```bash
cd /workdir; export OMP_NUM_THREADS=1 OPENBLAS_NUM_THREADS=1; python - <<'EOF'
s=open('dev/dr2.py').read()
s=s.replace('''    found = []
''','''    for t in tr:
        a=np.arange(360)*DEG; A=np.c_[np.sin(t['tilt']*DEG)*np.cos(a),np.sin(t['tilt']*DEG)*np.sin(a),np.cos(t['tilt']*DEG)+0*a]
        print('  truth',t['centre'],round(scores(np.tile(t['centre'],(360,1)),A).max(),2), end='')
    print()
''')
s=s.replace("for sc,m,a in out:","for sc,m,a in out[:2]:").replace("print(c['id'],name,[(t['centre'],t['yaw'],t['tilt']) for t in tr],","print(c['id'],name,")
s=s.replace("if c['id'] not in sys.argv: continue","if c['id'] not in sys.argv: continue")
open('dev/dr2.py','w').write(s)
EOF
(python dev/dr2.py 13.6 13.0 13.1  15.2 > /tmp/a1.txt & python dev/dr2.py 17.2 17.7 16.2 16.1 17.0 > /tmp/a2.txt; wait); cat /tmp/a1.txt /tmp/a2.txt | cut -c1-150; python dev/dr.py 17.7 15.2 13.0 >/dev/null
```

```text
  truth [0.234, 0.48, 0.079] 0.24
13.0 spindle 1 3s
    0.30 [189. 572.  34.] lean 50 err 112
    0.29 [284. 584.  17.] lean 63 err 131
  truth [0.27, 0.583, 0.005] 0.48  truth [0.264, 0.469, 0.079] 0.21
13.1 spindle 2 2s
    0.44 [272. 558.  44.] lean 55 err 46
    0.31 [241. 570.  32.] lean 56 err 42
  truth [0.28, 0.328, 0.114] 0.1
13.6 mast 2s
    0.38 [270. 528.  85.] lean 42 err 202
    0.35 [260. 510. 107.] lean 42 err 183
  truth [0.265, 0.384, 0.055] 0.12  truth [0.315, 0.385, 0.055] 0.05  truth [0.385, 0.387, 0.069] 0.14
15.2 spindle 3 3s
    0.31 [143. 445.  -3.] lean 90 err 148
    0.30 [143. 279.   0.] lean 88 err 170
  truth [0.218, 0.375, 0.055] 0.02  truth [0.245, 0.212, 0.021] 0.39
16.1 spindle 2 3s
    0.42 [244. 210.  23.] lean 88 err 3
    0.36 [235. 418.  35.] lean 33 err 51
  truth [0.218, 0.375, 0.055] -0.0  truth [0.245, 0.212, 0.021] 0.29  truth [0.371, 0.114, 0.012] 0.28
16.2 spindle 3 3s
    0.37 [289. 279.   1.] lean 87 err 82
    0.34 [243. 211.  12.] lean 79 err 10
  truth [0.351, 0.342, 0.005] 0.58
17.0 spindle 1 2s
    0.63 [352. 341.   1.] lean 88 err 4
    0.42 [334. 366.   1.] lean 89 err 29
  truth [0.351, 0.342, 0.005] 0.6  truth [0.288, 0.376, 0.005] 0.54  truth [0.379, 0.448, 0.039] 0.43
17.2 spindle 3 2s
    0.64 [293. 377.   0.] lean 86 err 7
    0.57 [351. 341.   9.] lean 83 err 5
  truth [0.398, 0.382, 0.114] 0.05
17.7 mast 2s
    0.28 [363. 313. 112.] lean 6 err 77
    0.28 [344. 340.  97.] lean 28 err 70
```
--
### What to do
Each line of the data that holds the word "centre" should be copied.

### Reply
        print('  truth',t['centre'],round(scores(np.tile(t['centre'],(360,1)),A).max(),2), end='')
s=s.replace("for sc,m,a in out:","for sc,m,a in out[:2]:").replace("print(c['id'],name,[(t['centre'],t['yaw'],t['tilt']) for t in tr],","print(c['id'],name,")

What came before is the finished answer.